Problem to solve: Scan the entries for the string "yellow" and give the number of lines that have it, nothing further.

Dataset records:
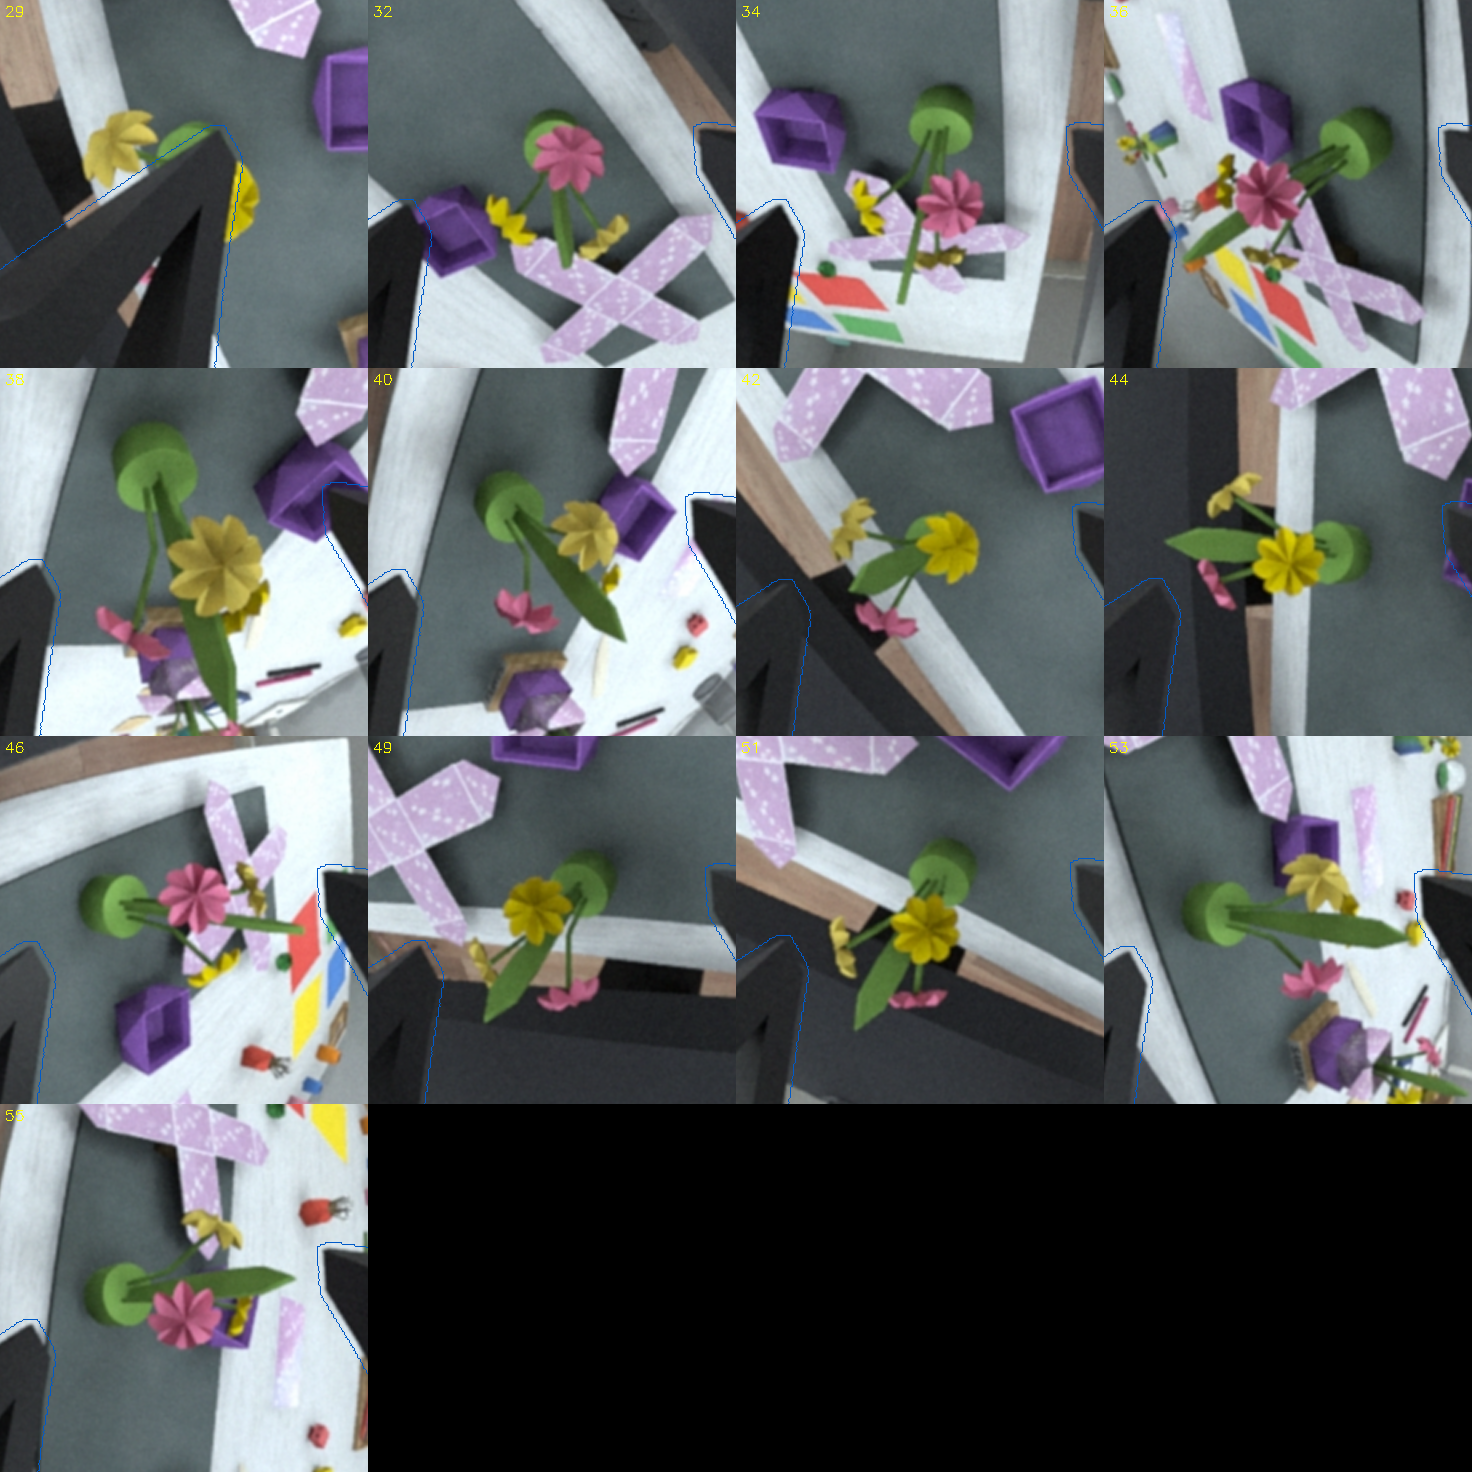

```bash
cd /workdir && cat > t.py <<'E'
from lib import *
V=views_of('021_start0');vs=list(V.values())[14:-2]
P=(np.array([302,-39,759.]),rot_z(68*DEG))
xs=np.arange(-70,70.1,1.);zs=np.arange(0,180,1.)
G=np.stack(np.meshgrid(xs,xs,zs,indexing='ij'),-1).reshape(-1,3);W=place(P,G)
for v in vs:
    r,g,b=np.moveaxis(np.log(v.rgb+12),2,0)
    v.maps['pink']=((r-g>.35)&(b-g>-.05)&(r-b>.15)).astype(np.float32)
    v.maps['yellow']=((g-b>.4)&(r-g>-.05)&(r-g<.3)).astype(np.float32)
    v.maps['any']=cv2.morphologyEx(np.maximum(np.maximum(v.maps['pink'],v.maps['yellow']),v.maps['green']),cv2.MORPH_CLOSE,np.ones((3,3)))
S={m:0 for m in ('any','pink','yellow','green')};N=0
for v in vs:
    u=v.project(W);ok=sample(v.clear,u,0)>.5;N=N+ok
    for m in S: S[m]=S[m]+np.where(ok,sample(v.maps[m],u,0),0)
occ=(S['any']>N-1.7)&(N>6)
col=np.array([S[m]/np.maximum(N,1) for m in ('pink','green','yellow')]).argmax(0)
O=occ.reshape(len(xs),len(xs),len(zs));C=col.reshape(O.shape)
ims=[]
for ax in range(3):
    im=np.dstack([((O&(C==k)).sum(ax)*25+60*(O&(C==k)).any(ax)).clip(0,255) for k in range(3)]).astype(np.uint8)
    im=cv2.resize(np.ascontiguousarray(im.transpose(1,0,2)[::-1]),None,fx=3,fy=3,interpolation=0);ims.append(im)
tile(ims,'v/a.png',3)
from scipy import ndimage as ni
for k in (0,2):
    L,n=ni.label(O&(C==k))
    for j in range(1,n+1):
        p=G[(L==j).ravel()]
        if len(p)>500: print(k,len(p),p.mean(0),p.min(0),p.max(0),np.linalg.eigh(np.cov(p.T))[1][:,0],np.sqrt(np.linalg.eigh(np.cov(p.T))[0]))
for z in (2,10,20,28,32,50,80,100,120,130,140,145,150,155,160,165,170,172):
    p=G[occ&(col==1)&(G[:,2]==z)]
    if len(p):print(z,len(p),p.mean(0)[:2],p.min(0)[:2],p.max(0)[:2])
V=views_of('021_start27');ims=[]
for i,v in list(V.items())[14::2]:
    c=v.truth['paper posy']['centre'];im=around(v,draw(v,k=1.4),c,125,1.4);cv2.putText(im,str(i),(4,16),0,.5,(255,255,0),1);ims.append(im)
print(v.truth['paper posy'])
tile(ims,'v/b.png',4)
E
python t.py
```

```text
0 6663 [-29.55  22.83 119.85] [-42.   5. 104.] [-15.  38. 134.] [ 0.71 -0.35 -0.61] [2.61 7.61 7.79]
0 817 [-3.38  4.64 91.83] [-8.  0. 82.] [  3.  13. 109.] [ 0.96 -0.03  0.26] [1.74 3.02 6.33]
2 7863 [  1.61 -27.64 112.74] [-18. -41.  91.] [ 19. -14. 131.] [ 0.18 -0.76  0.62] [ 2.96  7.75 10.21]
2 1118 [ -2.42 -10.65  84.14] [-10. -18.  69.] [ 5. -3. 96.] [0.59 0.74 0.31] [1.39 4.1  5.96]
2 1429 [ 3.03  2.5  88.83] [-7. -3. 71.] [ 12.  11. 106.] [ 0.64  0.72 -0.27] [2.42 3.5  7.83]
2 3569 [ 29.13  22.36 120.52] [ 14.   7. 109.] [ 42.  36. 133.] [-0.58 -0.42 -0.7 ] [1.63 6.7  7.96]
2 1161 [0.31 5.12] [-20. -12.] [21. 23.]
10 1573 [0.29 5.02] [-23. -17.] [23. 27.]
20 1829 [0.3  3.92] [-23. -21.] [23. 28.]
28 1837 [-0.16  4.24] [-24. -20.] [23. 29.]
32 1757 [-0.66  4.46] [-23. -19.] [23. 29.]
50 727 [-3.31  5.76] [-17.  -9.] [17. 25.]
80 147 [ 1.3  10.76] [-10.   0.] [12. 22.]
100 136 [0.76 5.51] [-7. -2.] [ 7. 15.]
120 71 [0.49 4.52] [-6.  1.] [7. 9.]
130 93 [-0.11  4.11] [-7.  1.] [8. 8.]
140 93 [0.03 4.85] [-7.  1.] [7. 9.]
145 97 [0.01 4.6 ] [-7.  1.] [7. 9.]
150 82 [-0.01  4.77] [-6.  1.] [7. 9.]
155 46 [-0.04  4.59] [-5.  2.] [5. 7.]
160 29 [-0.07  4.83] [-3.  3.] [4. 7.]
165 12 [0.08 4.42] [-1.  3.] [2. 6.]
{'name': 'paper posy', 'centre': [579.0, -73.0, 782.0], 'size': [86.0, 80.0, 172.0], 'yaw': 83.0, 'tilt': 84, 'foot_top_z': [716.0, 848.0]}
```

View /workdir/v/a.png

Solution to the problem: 4